SHAPE-MaP sequencing reads were uniquely mapped to the hg19 human genome or 18S rRNA using Bowtie2 version 2.1.0 (Langmead and Salzberg 2012). A summary of SHAPE-MaP libraries is in Supplemental Table S3. Mapped reads with deletions >3 bases were removed. Due to the ambiguous nature of insertions and deletions, reactivity per base was determined by counting only mismatches using pysamstats (https://github.com/alimanfoo/pysamstats) and was normalized to the total coverage per base. The reactivity of corresponding untreated samples was subtracted from the treated samples. Counts from bases with a reactivity >0.05 in any sample were removed. Reactivity of bases in the histone SL were calculated by combining the counts for each base across 30 individual histone transcripts. The normalized reactivity at which a base was considered modified (shown as dashed lines in Fig. 5B,C) was set at one standard deviation above the median normalized value averaged over wild-type and R749H samples after removing values <0 and >0.05.

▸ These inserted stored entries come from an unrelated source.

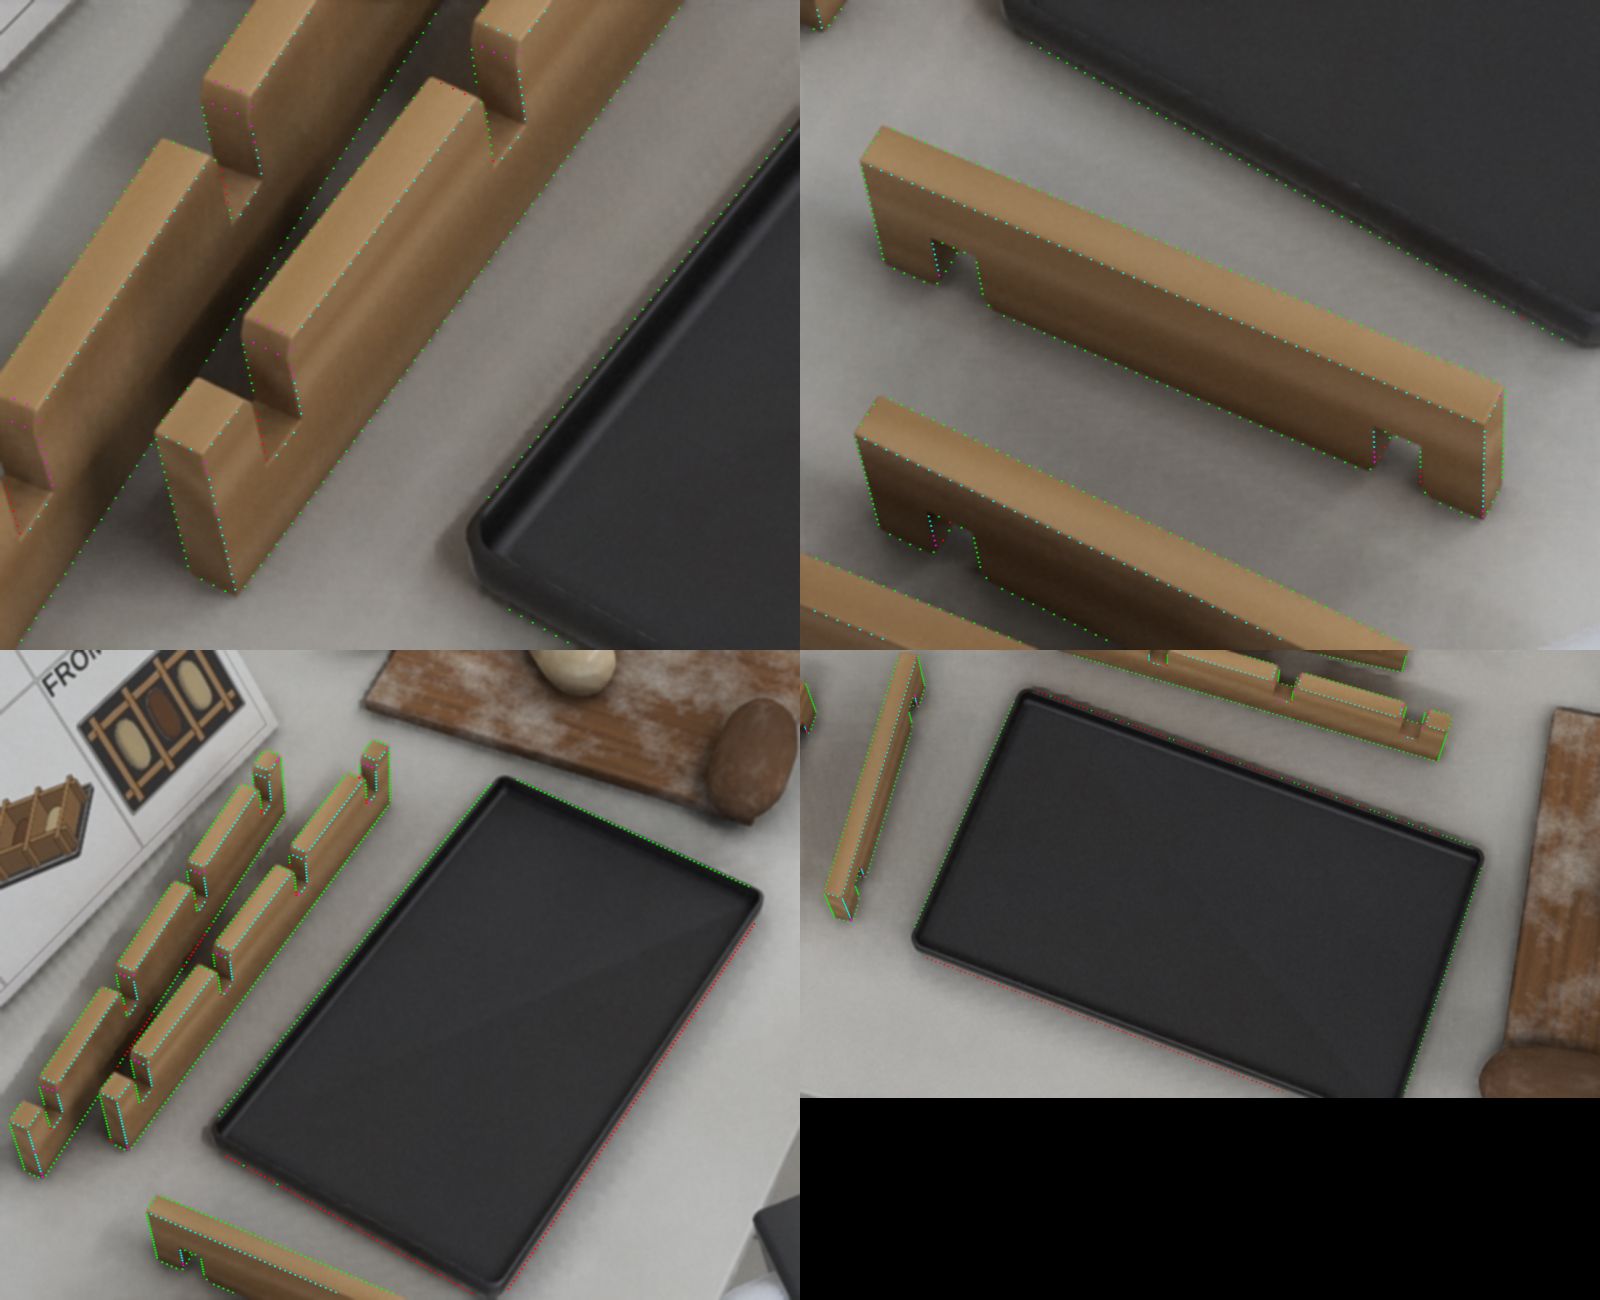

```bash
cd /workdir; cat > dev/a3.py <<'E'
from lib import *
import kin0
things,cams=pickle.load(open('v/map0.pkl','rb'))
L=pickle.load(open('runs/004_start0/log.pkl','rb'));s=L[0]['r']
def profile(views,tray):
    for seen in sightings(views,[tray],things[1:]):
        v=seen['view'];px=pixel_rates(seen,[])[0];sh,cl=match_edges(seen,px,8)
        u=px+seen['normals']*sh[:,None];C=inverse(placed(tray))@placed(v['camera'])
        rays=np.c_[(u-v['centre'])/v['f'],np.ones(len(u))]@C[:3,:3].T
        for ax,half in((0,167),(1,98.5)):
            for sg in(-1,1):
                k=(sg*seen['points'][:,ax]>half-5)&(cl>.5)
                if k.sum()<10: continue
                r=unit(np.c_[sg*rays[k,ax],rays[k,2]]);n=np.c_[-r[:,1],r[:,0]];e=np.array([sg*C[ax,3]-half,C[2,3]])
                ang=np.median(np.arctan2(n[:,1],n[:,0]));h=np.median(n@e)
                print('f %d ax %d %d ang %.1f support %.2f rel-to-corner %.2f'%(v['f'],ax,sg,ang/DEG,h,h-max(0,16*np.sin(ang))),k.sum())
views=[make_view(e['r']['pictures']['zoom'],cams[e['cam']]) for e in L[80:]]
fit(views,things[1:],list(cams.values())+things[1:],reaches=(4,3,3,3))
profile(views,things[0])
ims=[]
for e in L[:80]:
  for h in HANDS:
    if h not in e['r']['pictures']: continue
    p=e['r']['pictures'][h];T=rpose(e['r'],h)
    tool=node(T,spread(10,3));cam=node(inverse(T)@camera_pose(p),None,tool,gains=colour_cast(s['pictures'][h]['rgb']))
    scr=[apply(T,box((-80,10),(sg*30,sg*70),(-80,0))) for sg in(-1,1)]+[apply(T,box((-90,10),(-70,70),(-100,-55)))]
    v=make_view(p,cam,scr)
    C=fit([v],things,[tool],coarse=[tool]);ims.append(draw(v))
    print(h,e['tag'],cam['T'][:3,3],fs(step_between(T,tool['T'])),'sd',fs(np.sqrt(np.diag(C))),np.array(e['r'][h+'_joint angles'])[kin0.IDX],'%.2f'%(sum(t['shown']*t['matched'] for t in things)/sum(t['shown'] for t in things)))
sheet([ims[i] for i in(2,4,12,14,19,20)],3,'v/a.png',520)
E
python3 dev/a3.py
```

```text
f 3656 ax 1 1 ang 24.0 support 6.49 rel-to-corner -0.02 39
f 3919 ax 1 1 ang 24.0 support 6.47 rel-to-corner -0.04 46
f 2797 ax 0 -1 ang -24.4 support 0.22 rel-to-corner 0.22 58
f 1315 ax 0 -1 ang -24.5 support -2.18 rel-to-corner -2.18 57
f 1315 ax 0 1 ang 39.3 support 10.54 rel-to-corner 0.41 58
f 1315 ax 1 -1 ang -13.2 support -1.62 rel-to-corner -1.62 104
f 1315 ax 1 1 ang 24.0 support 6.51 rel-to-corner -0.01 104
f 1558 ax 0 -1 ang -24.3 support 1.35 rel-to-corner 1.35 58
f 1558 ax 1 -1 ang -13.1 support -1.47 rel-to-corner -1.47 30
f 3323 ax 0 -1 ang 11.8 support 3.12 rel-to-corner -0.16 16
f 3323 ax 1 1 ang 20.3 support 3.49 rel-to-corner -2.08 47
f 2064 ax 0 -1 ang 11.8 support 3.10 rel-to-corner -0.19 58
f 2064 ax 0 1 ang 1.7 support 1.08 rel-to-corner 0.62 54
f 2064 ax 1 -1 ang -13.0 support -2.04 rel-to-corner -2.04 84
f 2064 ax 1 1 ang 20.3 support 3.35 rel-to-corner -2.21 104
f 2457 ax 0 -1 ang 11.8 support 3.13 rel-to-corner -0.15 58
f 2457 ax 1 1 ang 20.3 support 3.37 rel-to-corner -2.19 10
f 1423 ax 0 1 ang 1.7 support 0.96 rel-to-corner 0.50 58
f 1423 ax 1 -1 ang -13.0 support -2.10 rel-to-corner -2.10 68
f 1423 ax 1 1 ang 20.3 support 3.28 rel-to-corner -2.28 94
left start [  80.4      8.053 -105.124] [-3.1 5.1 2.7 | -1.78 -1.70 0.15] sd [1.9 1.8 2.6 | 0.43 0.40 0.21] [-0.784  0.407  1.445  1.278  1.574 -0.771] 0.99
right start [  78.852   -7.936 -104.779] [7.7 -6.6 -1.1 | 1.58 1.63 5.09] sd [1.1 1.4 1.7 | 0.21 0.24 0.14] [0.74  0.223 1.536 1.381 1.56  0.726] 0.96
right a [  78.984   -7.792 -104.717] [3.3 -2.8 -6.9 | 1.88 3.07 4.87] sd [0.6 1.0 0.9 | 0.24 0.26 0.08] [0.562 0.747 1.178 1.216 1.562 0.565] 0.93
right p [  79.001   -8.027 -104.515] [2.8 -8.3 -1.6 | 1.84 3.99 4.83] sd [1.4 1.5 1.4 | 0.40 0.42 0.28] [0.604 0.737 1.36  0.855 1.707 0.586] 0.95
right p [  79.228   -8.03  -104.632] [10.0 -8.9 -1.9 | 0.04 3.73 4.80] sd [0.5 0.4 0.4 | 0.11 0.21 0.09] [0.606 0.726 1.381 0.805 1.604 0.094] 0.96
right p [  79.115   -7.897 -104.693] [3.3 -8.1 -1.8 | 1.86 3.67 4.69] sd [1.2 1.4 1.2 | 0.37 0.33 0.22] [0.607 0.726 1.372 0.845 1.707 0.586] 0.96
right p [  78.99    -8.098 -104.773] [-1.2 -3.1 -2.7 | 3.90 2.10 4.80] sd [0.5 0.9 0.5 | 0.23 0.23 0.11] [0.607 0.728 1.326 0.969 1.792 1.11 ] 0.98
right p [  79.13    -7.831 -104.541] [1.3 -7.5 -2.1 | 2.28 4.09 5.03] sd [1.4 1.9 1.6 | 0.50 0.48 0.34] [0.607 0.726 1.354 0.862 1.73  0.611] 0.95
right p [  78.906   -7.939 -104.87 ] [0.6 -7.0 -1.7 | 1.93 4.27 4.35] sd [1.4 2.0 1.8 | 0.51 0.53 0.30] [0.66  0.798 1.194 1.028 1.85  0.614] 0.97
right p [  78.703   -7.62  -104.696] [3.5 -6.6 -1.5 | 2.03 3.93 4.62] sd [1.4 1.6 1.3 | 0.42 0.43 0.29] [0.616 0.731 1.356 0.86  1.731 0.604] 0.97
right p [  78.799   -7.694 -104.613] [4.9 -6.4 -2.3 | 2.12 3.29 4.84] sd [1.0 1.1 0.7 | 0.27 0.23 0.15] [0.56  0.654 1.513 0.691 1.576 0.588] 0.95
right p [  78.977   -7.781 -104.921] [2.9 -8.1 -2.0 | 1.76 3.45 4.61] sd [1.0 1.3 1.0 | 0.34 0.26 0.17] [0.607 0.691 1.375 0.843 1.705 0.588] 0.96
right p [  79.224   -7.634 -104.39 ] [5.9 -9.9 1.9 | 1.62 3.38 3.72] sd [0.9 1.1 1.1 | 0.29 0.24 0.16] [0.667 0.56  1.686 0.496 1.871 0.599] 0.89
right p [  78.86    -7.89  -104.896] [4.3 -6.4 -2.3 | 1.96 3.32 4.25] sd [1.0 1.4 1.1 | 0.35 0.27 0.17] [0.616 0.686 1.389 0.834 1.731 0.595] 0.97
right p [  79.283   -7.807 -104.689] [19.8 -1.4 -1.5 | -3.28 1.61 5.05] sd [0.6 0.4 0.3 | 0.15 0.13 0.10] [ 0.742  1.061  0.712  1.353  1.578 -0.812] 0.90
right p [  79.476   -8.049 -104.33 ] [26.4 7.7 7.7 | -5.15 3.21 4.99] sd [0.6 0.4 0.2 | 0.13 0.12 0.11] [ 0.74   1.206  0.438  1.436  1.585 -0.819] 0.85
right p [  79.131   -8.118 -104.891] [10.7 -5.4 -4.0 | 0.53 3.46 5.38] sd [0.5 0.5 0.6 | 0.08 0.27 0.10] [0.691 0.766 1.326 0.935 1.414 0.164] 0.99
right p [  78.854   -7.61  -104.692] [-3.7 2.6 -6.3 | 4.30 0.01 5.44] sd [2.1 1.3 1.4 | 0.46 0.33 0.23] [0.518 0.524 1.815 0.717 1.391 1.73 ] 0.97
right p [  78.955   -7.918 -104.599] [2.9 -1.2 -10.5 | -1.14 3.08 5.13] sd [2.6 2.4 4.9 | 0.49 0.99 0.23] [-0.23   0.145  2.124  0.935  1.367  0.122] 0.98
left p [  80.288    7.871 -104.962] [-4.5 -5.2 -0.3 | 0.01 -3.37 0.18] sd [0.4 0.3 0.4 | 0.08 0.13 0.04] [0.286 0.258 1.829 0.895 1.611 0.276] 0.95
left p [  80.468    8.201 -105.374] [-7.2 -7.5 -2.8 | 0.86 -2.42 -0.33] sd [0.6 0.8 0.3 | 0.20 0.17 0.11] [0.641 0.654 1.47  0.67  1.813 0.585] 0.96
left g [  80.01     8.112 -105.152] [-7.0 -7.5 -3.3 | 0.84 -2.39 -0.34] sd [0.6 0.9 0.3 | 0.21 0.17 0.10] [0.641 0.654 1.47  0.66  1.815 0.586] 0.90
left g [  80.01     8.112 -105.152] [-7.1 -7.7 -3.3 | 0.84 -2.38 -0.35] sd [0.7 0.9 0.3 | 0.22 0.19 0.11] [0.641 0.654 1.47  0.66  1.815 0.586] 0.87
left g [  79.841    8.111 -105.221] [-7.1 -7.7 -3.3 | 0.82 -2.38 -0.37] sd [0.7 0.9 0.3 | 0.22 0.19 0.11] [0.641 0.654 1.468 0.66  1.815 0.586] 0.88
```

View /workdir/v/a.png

qRT–PCR of 3′ extended histone transcripts

qRT–PCR was performed on three replicates of wild-type and R749H total nuclear RNA. Nuclei were isolated in 300 mM sucrose, 10 mM HEPES (pH 7.3), 85 mM KCl, 0.1 mM EDTA, 0.5% NP40, and 0.5 mM DTT. Intact nuclei were washed twice in 10 mM TE, and RNA was isolated using Trizol. Oligo-dT primed cDNA was synthesized with SuperScript IV (Invitrogen) and PCR-amplified using primers (Supplemental Table S2) within 5 kb downstream from histone genes (Fig. 1C). qPCR targets were selected based on evidence of increased readthrough transcription in mRNA-seq reads and the ability to design unique primers against potential targets. Signals were normalized to GAPDH, whose abundance is unaffected in the R749H mutant. The fold change between wild type and R749H was calculated using the Δ/ΔCt method.

3′ RACE and 3′ RACE qRT–PCR

Total nuclear RNA was used to generate cDNA using SuperScript IV (Invitrogen) with the dT18-XbaKpnBam primer (Supplemental Table S2). 3′ RACE (Fig. 1D) was carried out using two rounds of PCR with nested forward primers and the XbaKpnBam reverse primer (Supplemental Table S2; Berg et al. 2012). qPCR of 3′ RACE (Fig. 1E) was performed using 1 µL of the first PCR reaction (20 cycles) amplified with a nested forward primer and the XbaKpnBam reverse primer. The fold change in signal was calculated using Δ/ΔCt after normalizing to GAPDH. 3′ RACE targets were selected based on evidence of increased usage of a distal poly(A) site in poly(A)seq reads from R749H compared with wild type (N Fong and D Bentley, in prep.) and the ability to design unique primers. Sequences surrounding the targeted poly(A) site are as follows, with the PAS site underlined and the approximate site of cleavage in bold: Hist2H2BE (TTAATAAAGTTACCAATTAATTTAAAGGCTTTGCTGGAT), Hist1H2AG (CTAAATTCATAATAAAGTGAAATGTTCAAGTTCAGTCAAG), Hist1H2BJ (TAATAGCAAATAAATTAACTTTTATGACAGGGAATTGTTG), and Hist3H2A (TCTGATATTAAAAGTATTTATGATCTCTAAGTAGTTTGC).

Immunoblotting

Immunoblots were probed with rabbit anti-SLBP (1:1000; kindly provided by Z. Dominski), rat anti-tubulin, and anti-histone H3. HRP-conjugated goat anti-rabbit antibody (DAKO) was used, and signals were developed with ECL Plus (Roche).

Accession numbers

ChIP-seq and RNA-seq data sets were deposited at GEO under accession number GSE109652.